None of this would have happened if not for one at bat by Allen Craig in the eighth inning.  At the time, the Cardinals were trailing 7-4 and Derek Holland was into the game in relief.  Holland had held the Cardinals scoreless for 8 1/3 innings in Game Four and was doing that again in his third inning of work.

Allen Craig turned on Holland’s second delivery and sent the ball deep into the left field seats for a solo home run.   At the time, Craig’s run was more of a footnote than a turning point.  All of that changed one inning later when the Cardinals score a pair of runs on a David Freese triple.  If Craig does not hit that home run, Texas might have won the game, and the World Series.

October 28 – Texas at St. Louis

Game Seven of the World Series.  The winner goes home a champion and the loser looks forward to repeating next year.  In a cruel bit of irony, Texas jumped out to a quick 2-0 lead in the first inning, the same lead they had in the ninth and tenth innings the night before.   And just as the Cardinals did in those two occasions, they quickly tied the game thanks to a David Freese double.

This game will be remembered for the gutsy performance of Chris Carpenter, throwing on short rest.   Or perhaps Jason Motte finally earning the title of closer, joining Bruce Sutter and Adam Wainwright as the last two relievers to close out a World Series in St.
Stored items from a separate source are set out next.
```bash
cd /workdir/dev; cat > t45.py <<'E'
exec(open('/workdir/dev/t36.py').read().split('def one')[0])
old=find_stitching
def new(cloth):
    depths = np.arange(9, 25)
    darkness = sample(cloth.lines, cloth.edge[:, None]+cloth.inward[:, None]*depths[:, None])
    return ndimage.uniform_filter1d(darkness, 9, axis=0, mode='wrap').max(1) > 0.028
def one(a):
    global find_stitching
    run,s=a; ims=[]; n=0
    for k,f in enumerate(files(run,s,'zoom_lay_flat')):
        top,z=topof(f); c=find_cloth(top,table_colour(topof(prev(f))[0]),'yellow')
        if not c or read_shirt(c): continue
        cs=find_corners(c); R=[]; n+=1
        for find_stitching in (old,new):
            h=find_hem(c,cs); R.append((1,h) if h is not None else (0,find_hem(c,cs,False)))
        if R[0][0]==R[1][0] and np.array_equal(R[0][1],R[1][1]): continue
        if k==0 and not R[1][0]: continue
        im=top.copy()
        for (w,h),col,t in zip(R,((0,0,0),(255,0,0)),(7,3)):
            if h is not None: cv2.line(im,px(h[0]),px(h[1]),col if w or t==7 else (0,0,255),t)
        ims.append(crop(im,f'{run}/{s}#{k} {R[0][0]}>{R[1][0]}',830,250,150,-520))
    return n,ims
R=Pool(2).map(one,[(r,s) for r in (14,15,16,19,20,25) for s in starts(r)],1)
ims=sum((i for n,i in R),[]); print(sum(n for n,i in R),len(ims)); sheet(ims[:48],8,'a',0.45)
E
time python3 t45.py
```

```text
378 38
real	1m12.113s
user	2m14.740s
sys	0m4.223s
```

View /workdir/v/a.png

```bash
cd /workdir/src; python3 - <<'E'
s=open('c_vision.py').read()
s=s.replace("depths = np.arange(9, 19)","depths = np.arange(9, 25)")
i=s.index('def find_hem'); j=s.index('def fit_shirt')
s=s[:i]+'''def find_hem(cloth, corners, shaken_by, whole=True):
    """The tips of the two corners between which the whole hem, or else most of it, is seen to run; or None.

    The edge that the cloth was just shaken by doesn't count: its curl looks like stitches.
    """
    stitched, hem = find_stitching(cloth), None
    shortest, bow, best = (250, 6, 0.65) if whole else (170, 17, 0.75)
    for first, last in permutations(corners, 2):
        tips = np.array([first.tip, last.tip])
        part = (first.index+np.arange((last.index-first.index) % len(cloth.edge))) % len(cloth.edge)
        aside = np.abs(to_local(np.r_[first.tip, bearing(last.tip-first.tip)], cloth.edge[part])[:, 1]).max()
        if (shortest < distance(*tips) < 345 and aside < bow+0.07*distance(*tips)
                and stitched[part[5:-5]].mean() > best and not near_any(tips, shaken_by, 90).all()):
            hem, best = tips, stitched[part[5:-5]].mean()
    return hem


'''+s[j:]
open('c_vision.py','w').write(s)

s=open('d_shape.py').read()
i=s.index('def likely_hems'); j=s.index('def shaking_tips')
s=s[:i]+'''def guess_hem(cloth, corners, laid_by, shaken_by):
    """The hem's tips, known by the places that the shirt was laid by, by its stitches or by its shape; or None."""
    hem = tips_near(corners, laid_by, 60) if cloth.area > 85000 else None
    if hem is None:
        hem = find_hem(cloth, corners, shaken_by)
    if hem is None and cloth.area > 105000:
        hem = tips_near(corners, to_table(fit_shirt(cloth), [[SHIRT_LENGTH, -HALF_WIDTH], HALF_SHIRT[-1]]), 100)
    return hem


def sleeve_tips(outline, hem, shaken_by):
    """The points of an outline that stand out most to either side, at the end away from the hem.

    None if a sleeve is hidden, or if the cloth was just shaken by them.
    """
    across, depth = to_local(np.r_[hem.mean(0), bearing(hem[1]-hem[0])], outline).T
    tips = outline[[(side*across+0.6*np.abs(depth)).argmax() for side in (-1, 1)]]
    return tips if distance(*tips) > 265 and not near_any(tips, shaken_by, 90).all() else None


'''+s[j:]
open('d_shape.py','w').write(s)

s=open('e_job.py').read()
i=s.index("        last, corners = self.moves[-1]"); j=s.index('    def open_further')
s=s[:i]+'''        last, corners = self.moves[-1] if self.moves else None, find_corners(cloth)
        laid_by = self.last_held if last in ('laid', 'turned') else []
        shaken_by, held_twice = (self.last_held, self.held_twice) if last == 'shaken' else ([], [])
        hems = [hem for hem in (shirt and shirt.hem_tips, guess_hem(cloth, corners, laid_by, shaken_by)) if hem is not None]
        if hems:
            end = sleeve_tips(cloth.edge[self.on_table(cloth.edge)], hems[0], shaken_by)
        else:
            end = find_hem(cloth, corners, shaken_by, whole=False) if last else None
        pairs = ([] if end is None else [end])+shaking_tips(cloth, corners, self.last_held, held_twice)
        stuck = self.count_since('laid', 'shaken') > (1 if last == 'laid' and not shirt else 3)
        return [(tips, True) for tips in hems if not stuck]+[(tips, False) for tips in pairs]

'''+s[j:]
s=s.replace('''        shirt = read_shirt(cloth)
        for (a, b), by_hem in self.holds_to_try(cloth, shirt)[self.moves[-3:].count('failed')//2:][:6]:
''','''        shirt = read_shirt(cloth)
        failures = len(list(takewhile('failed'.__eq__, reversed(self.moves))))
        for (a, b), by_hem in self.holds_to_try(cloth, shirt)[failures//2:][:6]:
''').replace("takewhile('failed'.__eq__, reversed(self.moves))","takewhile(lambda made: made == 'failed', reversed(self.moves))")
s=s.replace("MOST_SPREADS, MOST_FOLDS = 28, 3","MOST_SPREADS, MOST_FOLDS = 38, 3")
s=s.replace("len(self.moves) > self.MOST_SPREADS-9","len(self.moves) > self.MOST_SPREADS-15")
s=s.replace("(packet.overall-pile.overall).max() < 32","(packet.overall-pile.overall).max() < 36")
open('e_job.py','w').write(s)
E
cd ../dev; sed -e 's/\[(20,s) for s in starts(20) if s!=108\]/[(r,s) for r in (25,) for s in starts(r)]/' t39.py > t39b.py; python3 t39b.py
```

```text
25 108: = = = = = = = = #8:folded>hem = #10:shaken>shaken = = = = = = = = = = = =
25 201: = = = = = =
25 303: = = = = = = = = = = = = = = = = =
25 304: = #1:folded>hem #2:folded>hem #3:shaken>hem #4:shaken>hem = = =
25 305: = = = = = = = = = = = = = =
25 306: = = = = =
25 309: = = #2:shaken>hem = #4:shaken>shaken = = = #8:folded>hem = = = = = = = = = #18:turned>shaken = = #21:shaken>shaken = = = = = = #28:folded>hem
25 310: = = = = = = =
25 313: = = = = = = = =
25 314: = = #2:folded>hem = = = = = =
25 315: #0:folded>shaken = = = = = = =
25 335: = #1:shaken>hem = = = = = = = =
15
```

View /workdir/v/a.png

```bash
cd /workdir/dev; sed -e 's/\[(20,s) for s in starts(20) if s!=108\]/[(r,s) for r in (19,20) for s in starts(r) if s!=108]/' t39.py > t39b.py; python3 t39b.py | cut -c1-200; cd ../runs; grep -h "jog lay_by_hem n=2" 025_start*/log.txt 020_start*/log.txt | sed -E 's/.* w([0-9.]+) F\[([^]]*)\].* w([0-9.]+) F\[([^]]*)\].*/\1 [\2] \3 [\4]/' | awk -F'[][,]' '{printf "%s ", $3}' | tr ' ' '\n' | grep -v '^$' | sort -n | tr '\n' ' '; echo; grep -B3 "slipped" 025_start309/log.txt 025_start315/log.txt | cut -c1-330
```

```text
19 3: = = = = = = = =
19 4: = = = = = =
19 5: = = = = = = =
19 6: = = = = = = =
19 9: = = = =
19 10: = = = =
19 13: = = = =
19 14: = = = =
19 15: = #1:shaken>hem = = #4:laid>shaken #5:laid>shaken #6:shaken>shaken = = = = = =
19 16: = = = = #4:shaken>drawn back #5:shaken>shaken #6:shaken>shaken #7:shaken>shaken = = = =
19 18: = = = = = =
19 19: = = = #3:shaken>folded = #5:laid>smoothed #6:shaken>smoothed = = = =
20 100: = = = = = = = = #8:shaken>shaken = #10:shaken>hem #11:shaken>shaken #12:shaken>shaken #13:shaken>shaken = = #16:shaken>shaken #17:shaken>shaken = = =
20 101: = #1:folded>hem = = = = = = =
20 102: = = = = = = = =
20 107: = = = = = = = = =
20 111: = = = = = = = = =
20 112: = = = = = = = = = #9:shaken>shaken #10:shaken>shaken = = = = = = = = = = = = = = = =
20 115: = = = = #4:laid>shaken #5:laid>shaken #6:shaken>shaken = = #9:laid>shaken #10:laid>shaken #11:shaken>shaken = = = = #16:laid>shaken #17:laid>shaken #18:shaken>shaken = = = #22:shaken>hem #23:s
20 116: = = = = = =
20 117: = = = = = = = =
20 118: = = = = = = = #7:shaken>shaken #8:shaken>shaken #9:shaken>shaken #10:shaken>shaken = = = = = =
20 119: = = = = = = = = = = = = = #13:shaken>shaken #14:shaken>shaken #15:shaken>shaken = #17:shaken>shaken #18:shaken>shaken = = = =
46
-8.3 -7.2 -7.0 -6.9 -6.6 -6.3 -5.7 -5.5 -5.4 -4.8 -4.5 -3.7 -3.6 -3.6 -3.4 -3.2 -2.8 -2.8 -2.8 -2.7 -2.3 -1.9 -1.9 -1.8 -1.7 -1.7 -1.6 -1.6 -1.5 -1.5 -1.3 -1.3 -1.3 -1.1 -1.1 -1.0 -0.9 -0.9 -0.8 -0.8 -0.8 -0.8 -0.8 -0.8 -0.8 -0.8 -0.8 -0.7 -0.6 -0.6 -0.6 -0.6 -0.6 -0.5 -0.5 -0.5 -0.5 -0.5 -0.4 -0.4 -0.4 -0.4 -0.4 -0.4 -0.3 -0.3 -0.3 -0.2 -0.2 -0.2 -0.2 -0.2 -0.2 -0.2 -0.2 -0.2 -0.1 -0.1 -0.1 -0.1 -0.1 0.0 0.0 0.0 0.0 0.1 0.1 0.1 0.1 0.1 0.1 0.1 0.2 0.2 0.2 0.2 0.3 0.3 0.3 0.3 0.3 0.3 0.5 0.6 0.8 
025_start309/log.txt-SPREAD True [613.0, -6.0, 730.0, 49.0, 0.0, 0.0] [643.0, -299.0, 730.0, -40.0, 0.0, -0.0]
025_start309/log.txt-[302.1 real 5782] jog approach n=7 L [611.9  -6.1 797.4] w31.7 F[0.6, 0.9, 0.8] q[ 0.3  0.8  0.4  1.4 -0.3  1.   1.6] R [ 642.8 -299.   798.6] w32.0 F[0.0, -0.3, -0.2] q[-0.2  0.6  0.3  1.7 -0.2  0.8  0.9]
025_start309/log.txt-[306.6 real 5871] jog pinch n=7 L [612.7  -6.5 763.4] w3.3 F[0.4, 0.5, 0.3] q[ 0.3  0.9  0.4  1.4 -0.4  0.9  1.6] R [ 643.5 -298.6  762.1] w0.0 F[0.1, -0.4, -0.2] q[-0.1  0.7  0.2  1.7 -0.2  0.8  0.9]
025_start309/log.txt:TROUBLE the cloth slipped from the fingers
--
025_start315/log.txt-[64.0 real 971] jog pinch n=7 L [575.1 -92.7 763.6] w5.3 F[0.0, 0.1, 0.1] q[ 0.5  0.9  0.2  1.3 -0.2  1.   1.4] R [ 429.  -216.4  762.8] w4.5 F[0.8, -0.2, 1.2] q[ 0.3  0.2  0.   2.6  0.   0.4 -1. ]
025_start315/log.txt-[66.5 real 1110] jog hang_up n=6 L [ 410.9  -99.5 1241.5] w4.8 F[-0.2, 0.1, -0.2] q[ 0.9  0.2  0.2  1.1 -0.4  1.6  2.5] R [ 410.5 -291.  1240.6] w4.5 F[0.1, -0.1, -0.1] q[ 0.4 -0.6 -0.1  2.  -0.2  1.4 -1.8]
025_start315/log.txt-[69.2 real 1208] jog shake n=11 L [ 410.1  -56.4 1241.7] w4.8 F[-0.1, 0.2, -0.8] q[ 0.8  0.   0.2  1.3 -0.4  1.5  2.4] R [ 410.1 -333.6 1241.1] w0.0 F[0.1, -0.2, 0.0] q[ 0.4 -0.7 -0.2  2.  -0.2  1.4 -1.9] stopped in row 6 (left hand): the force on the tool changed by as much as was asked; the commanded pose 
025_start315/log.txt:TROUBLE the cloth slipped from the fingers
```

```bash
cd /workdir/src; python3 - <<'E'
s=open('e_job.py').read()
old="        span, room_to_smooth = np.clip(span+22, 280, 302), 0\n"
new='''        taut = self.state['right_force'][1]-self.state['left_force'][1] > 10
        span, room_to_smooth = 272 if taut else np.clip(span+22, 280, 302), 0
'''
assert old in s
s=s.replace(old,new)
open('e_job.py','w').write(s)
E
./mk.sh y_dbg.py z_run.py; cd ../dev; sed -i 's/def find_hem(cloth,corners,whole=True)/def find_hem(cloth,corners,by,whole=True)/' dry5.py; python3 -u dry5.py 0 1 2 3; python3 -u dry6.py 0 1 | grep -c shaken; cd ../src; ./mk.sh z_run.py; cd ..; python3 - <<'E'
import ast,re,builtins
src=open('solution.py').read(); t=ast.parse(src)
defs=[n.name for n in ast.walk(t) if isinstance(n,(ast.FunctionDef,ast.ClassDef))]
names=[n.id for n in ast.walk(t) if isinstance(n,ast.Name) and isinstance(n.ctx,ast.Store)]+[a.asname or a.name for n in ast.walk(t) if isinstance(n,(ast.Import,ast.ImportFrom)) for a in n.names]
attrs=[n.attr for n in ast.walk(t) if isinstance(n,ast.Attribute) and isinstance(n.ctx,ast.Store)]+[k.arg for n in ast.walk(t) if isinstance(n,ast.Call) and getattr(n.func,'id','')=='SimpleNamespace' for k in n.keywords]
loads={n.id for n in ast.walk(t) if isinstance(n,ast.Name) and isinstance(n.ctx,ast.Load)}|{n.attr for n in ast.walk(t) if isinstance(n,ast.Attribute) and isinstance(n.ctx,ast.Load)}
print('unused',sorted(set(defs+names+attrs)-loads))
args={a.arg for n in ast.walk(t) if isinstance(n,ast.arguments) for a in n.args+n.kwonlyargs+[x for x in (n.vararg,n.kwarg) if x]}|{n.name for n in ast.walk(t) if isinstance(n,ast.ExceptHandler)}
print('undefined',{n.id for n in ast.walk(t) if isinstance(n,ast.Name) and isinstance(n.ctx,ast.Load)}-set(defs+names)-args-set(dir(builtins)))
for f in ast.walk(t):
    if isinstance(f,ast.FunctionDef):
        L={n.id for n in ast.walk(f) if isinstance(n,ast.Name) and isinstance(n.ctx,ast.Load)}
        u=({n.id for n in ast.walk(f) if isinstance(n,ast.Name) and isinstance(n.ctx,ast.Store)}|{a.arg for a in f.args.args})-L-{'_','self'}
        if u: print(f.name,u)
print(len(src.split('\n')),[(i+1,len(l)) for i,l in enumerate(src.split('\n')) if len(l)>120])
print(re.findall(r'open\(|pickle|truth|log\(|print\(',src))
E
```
Louis.   Maybe we will remember Yadier Molina collapsing at home plate, relieved that the season was finally over, or Tony La Russa finally showing some cheer as he ran out of the dugout.

Do you know who drove in the game winning run ?   It was not David Freese, Albert Pujols, Lance Berkman or Matt Holliday (who did not even play).   It was Allen Craig, and it happened in the third inning.   Just as he had done in Game Three, Craig launched a Matt Harrison 3-2 pitch deep into the seats for a 3-2 Cardinals lead.     Two innings later, the control problems that had plagued the Rangers pitchers caught up to them, and St. Louis extended the lead to 5-2.   That would be the final score as Octavio Dotel, Arthur Rhodes, Lance Lynn and Jason Motte get the final nine outs.   And the Cardinals earn their eleventh title.

That’s right, Mr. Craig.  You can clap now because you are no longer a AAAA player.  You have a World Series Championship, and instrumental in winning it.  David Freese earned the NLCS and WS MVP awards with an amazing display of offense, but let’s not forget Allen Craig’s role in making that happen.  Craig also has very bright future and we look forward to seeing many more images like this.